I fled. I slammed the door and rabbited away back to the living room, to the fire, to the other living people. Mom was swooning in her recliner, muttering her own prayers. Rebecca was in the kitchen, having fixed herself a snack. Across from her a large window showed the black night sky, the darkened field of snow, and a huge wolf looking around. It spotted the house and loped heedless toward us. It was five feet high at the shoulder, with a bristling mane of steel-grey fur running from behind its ears all the way down its spine. Its head glowed with the light from the kitchen, its wide golden eyes surveyed the room. I knew that the window was not nearly strong enough to hold it out, if it really wanted to get in.

I turned to warn my wife, however unlikely it was she'd listen, and then there was a large Irish wolfhound standing beside her. As she scraped food off a plate into the trash, it craned its head into the trash bin and wolfed down any food it could find. When it sensed me behind it, it turned to look at me with its head lowered out of shame or fear. Its eyes were glowing a bright wintery blue. I turned back to the window, and the wolf was pressed up against the glass, its breath escalating into an hysterical rasp, and its own eyes changed from yellow to blue as I watched. Two more wolves trotted by in the distance, turning as one to look at the large dire wolf pressing itself against the brittle pane of glass, beginning to crack.

I lost my concentration on the banish and sensed that all the ghosts had been released back into their rooms, vengeful as bees stirred up in a hive.
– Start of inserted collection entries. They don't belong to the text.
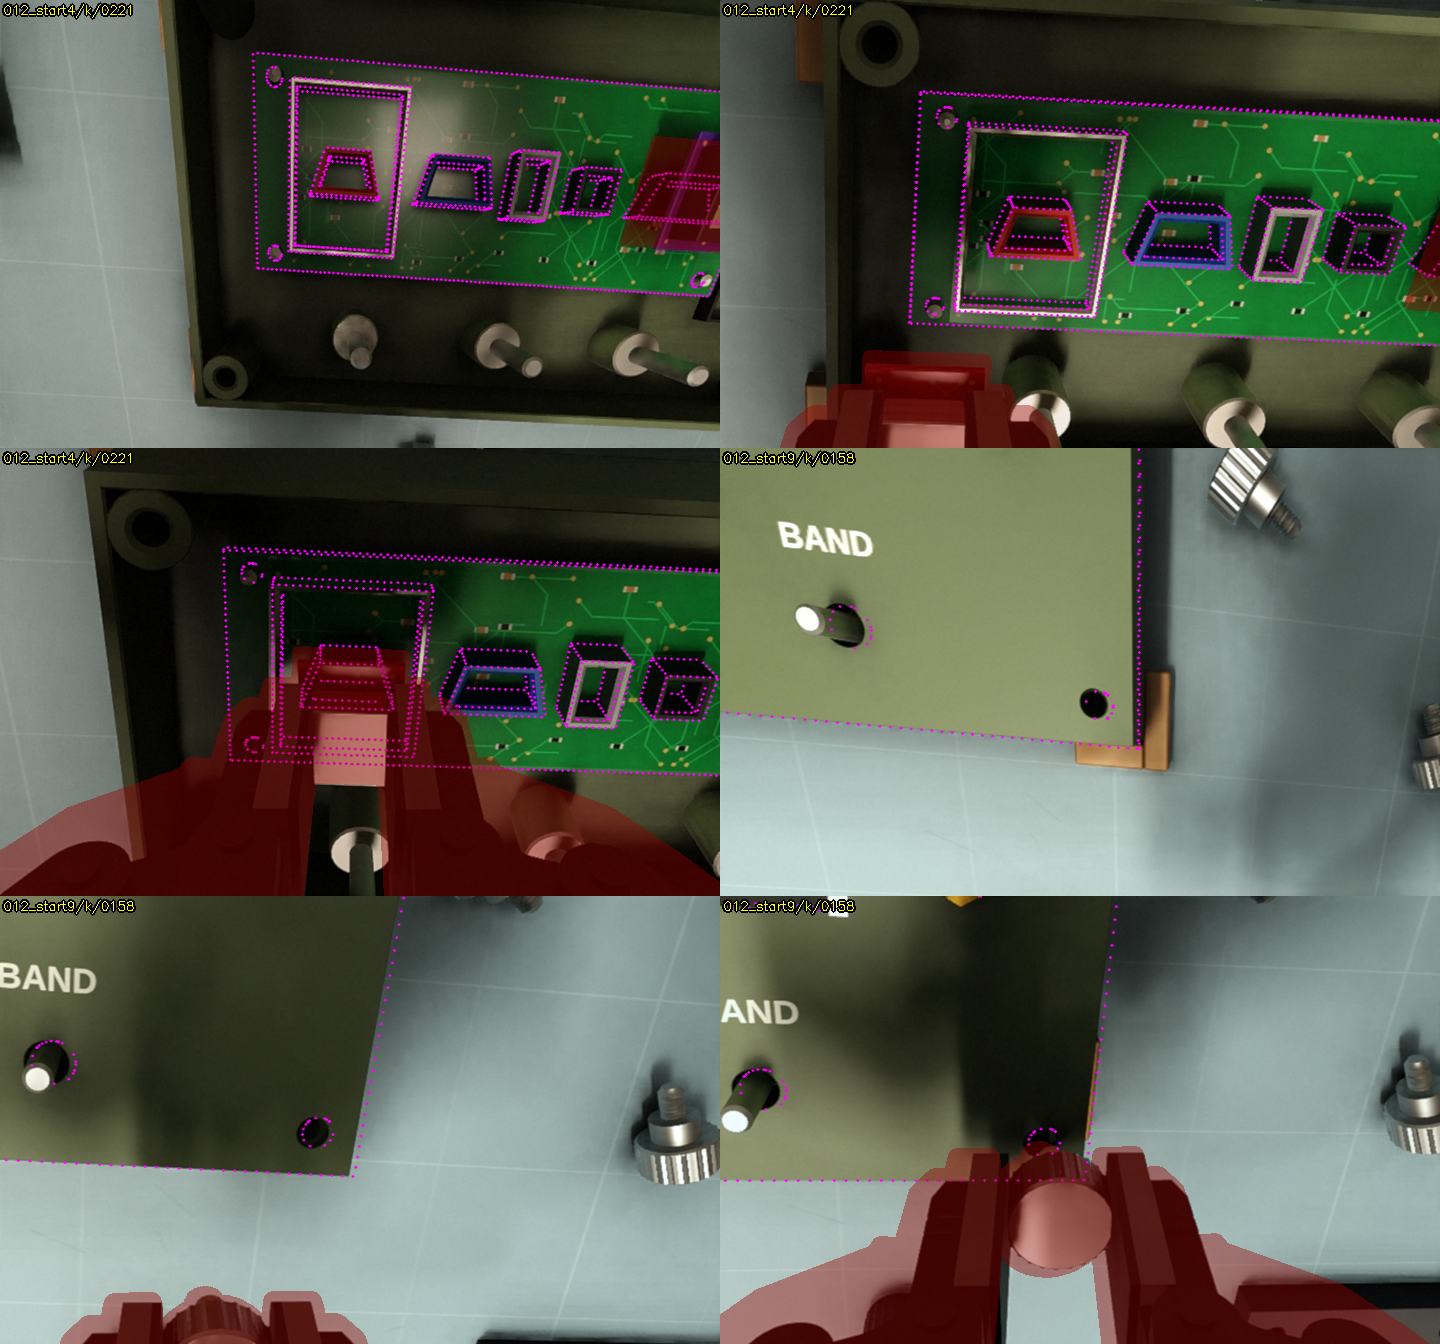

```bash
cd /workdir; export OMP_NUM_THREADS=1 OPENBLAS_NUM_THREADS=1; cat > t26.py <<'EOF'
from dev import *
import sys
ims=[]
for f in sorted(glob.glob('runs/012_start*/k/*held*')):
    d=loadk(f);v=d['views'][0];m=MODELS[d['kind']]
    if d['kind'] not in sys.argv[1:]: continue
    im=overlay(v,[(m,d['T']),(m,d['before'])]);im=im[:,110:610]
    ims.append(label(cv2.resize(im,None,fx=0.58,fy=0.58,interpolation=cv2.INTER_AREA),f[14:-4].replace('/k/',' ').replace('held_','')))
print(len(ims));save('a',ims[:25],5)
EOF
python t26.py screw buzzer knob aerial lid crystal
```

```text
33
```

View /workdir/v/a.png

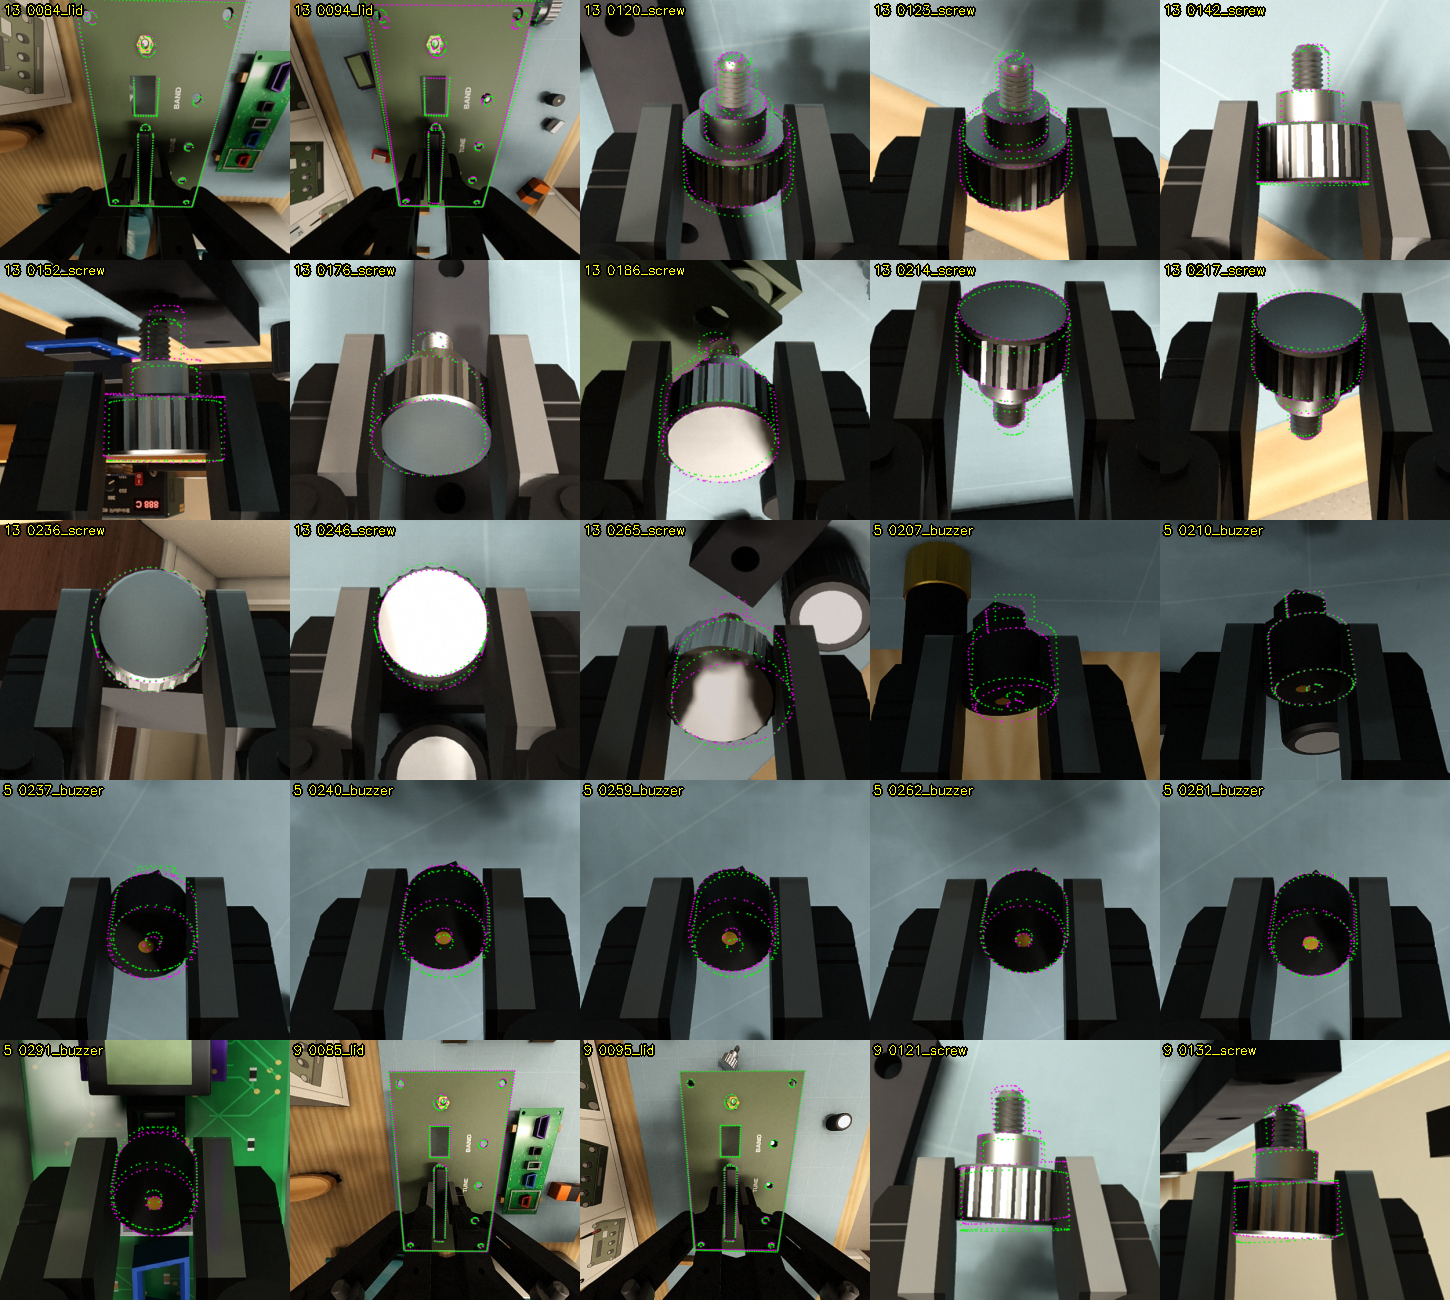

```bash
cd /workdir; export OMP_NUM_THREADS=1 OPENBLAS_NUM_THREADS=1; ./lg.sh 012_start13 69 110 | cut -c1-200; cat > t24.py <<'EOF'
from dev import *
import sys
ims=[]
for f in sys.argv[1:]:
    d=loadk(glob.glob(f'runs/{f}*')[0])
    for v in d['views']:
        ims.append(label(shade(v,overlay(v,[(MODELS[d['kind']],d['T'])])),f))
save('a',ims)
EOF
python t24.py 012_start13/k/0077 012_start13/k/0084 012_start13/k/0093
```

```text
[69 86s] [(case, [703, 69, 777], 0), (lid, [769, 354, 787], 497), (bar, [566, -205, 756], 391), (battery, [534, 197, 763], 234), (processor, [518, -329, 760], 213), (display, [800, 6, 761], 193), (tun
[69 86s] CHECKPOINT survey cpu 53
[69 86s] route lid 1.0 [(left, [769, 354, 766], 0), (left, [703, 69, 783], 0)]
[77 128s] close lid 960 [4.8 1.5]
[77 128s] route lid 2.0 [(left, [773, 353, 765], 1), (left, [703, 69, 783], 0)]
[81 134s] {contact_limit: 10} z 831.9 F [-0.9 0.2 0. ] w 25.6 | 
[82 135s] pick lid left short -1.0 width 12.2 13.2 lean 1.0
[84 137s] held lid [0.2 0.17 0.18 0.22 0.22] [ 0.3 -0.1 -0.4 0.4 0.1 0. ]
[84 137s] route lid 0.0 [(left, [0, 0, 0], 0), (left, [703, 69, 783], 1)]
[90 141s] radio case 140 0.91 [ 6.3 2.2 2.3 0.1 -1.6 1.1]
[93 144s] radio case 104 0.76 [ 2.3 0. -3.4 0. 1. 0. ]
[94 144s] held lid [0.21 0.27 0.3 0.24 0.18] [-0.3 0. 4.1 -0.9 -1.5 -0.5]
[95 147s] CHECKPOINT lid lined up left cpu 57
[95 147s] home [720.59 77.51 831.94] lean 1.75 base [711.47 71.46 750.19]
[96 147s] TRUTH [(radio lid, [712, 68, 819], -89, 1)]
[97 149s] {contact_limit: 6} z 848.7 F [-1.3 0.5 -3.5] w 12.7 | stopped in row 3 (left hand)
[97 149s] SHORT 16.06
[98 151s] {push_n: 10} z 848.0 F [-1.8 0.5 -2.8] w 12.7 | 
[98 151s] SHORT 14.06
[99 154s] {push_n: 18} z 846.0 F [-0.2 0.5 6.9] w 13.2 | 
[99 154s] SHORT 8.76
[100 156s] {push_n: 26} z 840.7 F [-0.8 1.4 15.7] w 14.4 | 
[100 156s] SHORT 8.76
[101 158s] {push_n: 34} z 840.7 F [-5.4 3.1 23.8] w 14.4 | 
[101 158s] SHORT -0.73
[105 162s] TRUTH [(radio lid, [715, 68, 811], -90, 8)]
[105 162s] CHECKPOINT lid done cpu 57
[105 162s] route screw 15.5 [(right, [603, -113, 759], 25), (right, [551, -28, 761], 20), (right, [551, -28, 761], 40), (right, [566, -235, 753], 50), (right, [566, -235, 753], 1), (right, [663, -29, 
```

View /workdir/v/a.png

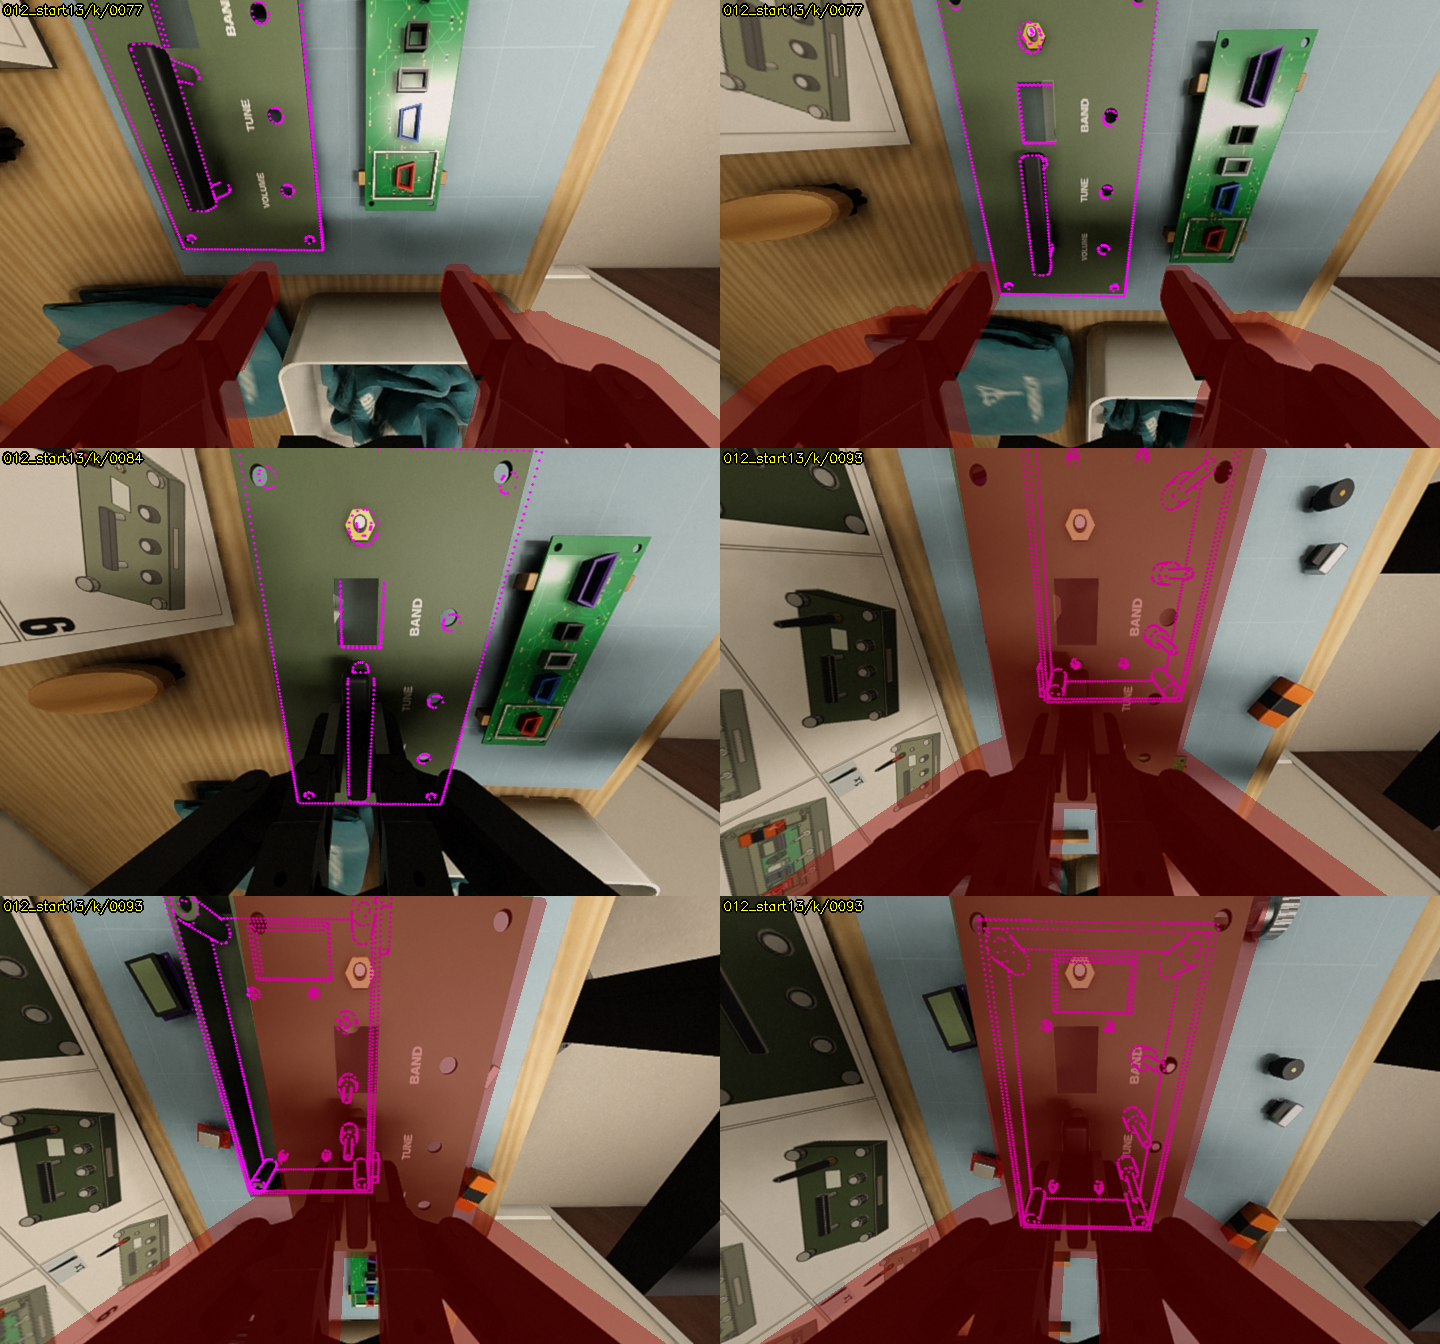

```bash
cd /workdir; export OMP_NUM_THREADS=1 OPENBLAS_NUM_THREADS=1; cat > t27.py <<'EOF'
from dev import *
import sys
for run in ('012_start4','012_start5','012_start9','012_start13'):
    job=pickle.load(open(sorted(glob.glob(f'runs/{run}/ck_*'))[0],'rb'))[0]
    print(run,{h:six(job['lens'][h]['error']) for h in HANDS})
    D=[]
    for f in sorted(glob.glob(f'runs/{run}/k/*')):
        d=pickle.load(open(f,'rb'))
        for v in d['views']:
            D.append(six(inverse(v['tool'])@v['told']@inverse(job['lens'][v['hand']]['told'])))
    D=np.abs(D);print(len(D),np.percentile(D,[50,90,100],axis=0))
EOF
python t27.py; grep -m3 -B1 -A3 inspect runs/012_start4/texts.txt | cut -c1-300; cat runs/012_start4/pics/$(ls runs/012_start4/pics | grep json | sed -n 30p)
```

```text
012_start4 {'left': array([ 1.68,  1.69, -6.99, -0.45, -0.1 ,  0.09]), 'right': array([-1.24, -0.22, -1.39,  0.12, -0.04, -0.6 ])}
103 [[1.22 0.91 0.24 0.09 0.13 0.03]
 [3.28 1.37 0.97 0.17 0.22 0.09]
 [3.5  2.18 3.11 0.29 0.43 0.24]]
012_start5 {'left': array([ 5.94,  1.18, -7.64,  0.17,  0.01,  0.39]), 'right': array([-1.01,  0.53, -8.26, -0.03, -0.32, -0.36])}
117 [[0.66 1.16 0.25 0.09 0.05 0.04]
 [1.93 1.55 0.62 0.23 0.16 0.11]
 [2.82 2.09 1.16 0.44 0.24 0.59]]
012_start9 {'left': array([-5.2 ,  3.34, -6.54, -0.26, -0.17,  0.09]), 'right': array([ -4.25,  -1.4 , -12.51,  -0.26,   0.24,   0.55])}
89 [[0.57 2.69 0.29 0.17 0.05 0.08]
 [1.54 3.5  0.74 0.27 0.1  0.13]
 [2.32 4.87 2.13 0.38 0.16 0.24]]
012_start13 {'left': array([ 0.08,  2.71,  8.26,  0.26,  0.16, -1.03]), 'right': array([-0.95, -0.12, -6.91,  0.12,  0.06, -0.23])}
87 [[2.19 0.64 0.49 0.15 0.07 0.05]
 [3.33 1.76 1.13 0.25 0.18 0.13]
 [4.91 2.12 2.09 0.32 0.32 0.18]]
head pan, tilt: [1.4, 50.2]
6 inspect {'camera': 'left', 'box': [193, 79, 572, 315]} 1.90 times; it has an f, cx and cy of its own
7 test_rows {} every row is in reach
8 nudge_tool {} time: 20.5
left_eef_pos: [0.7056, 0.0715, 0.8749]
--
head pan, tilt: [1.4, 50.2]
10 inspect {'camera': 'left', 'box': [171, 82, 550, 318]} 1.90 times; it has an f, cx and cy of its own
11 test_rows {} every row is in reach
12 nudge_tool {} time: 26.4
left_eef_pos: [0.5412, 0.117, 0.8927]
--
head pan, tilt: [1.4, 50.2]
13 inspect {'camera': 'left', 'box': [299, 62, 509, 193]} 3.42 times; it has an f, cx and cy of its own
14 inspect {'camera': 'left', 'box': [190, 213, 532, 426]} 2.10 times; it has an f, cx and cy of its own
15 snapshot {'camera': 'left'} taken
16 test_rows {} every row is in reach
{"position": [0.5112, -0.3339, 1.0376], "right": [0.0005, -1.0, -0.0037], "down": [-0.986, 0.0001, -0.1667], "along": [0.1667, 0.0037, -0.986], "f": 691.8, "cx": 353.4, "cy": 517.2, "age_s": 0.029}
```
We'd have no place to hide once the wolves broke in, and I didn't know whether the wolves or the angry ghosts would be worse. I yelled at my wife for not believing in me and for inviting such danger into our home. She seemed a little repentant about the wolves but claimed she had no way to predict this would have happened.

At this point I woke up abruptly. I tried to cuddle my wife but she was overheating in the bed and protested sleepily. I threw back the covers and climbed out of bed. When she asked what was wrong I muttered that I'd had a nightmare. She asked me to come back to bed, but I left the room.
I sat at my laptop in the sunroom (it was 4:30 in the morning, very dark out), running through a routine of checking e-mail and updating Facebook games, trying to fall back into my familiar life and distance myself from the dream. I was too badly shaken, however, and ended up turning on all the lights in the living room and curling up on the futon with a large blanket, reading a book on the history of Japanese cuisine until my wife woke up at 6:00 AM. It wasn't until three hours after sunrise that the fear finally dissolved from me.